Cyrus McCormick’s Reaper: The Ag Industrial Revolution Began in Virginia’s Shenandoah Valley

This production still is from the 1937 Fox Hearst film “Romance of the Reaper,” which was produced by International Harvester to celebrate the McCormick reaper’s centennial. The scene is a re-creation of the first reaper test.

The story below is an excerpt from our Sept./Oct. 2014 issue. For the rest of this story and more like it subscribe today, view our digital edition or download our FREE iOS app!

The rolling hills and valleys of western Virginia today feel far removed from large-scale industrial agriculture.

But in the mid-19th century the region contributed heavily to feeding the still-new United States of America, serving as the highest grain-producing region in one of the highest grain-producing states.

And, the Valley of Virginia produced in that era a man who would forever leave a mark on American agriculture and business in general: Cyrus McCormick.

His invention of the reaper dramatically changed food production around the world. It represented the first major advance in grain-harvesting technology since the scythe came along to supplement the sickle. Farmers have only a small window – 10 days or so – in which to harvest their grain for the year. With a sickle, a person could harvest about half an acre of grain in a day. In one of his first field exhibitions of the reaper, McCormick harvested six acres in an afternoon.

“It is not an exaggeration to say that the invention of the reaper there in 1831 was the beginning of the agricultural industrial revolution,” says Jay Gilliam, who lives near Walnut Grove in Raphine, Virginia, and who has researched McCormick. “It changed the world in many many ways.”

McCormick did much more than invent a farm tool. He revolutionized agriculture worldwide, drove the growth of the U.S. as a world power, contributed to the emergence of Chicago as a major city, pioneered business practices that today are standard protocol, and influenced the outcome of the Civil War.

He was born in 1809, the year the presidency passed from Thomas Jefferson to James Madison, from one Virginian to another. McCormick’s family came from the Irish province of Ulster, joining the great wave of Scots Irish landing at Philadelphia and then traveling down the Great Wagon Road to the Valley of Virginia and points south.

“All these people were streaming into the valley bringing culture with them, and that includes agriculture,” says Kenneth Koons, history professor at Virginia Military Institute. “Their agriculture is what we call general mixed farming. They grew lots of different crops and kept on their farms lots of different livestock…The idea is that they’re trying to be self-sufficient, if not at the individual household level, then at least at the neighborhood level.”
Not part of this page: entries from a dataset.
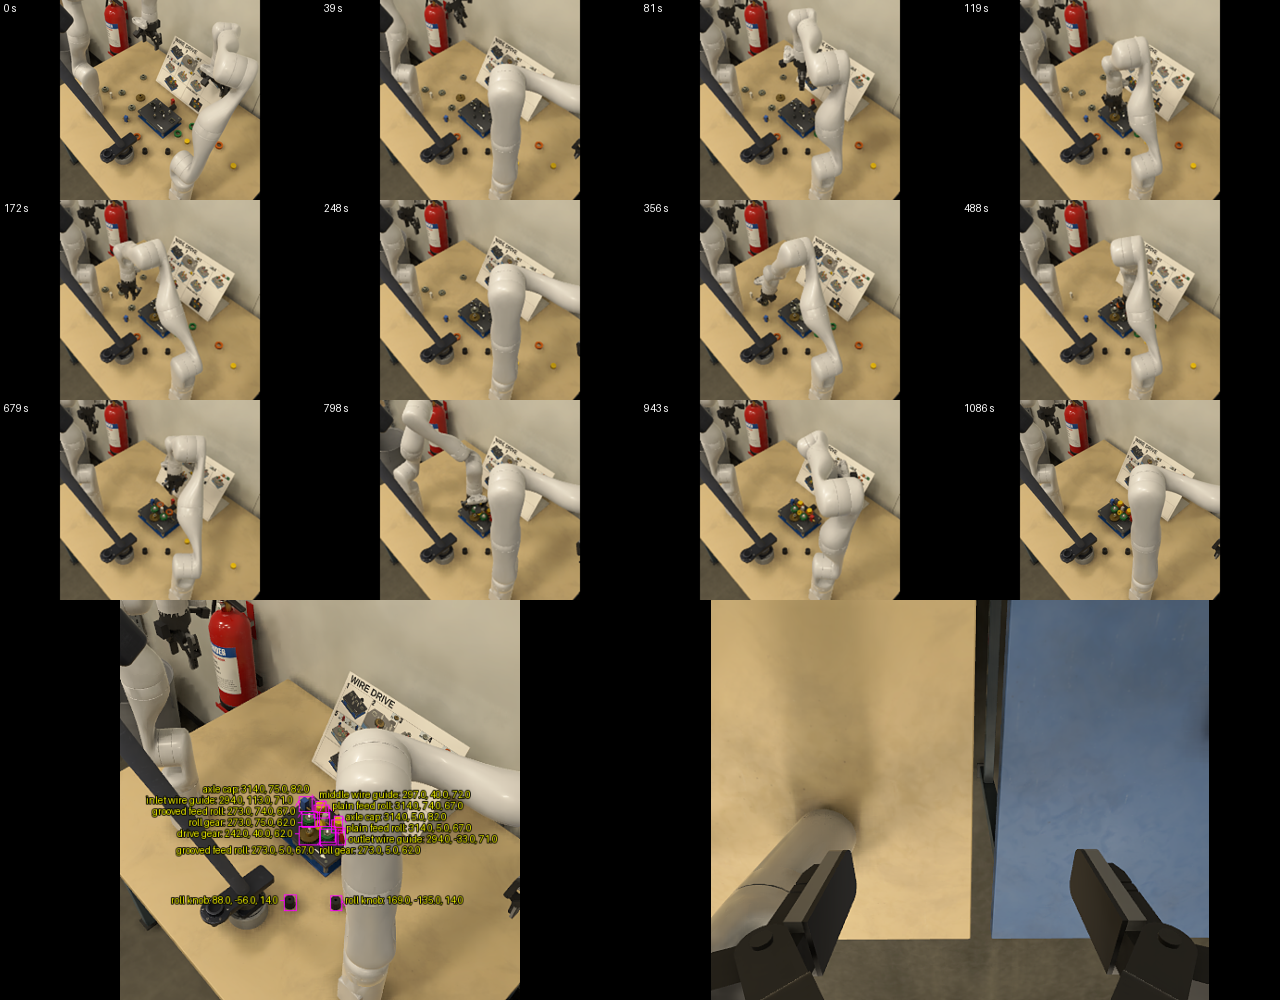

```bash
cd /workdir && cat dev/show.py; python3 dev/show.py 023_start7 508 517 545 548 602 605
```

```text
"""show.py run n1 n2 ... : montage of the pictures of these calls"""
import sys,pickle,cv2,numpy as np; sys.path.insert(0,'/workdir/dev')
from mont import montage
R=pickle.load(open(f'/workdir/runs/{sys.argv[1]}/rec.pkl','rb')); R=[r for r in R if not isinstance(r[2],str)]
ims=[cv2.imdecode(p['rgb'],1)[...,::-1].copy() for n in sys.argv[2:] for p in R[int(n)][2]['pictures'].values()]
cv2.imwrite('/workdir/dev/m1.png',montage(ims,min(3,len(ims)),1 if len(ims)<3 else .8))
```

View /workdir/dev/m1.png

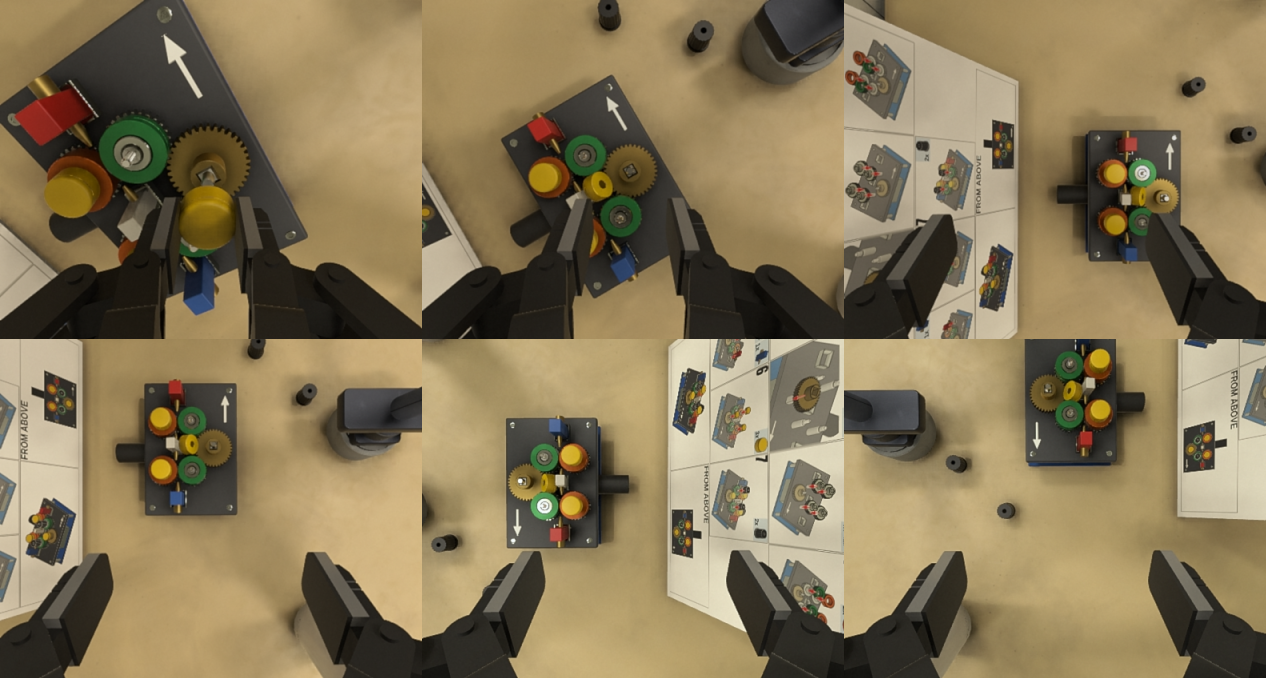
Cyrus came in the fourth generation of American McCormicks. His father Robert invented things too, tinkering constantly in his blacksmith’s shop. In fact Robert conducted a fair bit of work on his own mechanical reaper before giving up and turning it over in 1831 to Cyrus and Jo Anderson, a slave who was brought up as his companion. Cyrus McCormick successfully demonstrated the new version later that year.